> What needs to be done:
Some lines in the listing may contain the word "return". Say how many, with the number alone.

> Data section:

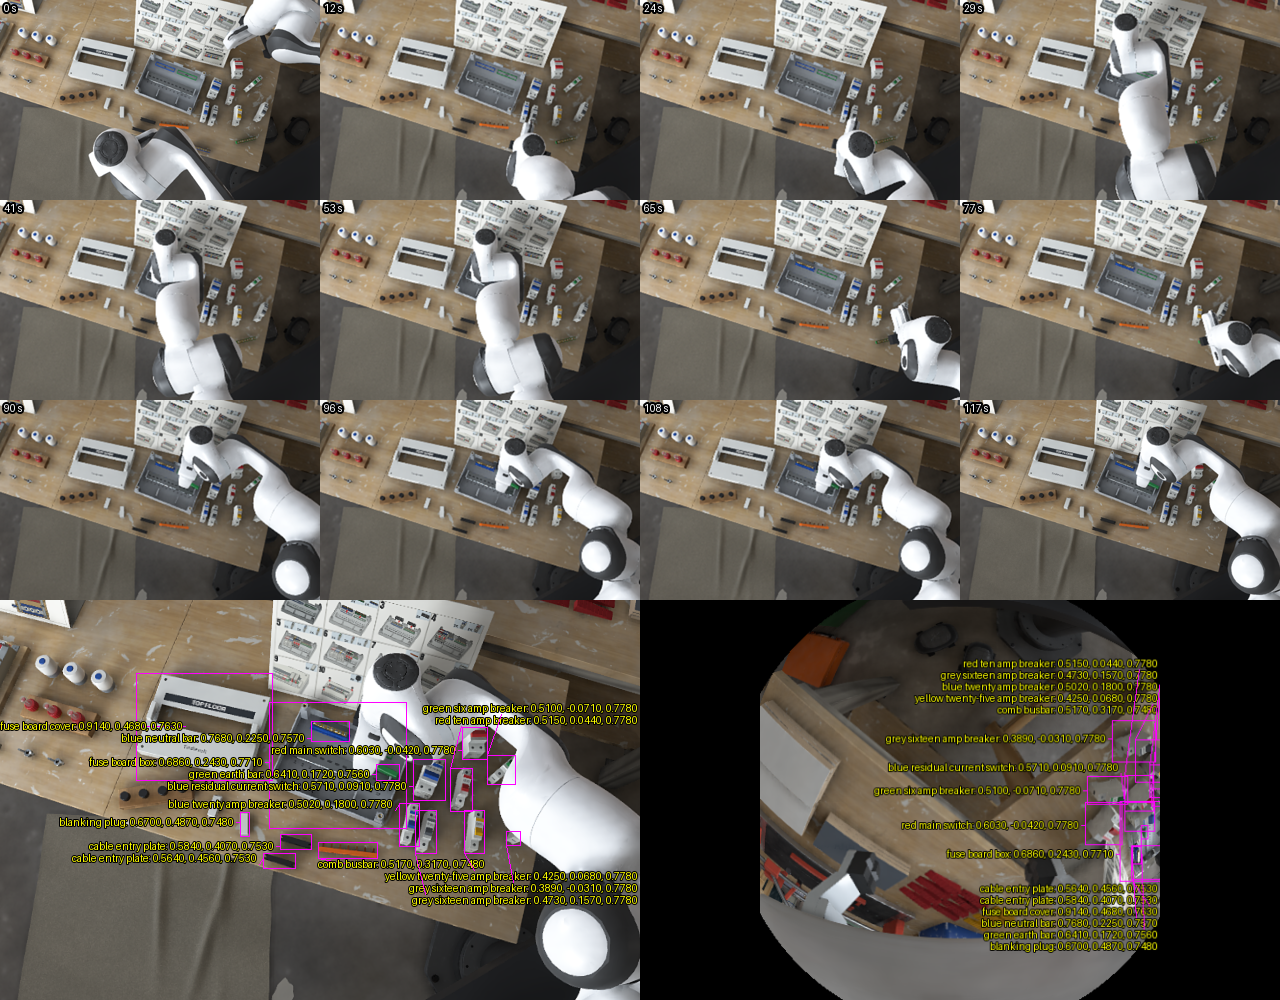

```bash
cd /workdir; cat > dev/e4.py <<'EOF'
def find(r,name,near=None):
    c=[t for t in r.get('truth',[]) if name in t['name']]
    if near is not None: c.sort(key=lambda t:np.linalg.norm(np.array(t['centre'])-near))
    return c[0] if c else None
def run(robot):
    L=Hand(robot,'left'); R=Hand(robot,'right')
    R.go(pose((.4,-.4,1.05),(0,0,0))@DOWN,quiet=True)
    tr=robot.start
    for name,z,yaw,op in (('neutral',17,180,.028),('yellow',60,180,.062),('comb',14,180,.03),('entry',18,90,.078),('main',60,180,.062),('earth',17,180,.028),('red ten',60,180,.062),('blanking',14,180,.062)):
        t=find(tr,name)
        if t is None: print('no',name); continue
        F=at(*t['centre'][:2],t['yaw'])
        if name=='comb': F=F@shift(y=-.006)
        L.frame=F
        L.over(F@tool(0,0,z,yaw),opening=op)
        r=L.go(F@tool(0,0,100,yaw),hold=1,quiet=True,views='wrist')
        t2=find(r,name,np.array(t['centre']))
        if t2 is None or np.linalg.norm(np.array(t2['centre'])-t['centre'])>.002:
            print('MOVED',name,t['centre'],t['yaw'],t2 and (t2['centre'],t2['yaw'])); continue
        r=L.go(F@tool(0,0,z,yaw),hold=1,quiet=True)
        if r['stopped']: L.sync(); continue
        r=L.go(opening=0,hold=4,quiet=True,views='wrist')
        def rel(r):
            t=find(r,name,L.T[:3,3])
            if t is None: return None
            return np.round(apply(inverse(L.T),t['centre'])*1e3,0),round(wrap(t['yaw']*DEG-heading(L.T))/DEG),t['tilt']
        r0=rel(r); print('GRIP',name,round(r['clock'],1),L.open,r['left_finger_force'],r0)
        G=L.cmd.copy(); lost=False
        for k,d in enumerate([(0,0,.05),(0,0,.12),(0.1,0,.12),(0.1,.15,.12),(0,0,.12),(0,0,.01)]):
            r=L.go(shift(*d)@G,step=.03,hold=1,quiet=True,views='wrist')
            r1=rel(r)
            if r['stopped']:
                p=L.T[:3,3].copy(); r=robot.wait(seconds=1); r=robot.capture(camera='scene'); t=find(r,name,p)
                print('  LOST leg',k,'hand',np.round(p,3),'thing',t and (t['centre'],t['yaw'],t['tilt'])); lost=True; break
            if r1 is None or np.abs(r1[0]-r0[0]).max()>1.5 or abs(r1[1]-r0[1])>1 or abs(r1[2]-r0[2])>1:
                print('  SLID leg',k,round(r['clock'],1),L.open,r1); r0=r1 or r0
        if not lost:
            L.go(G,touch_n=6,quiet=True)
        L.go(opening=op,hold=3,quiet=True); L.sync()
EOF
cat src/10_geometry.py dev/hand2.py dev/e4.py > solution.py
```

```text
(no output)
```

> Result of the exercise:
3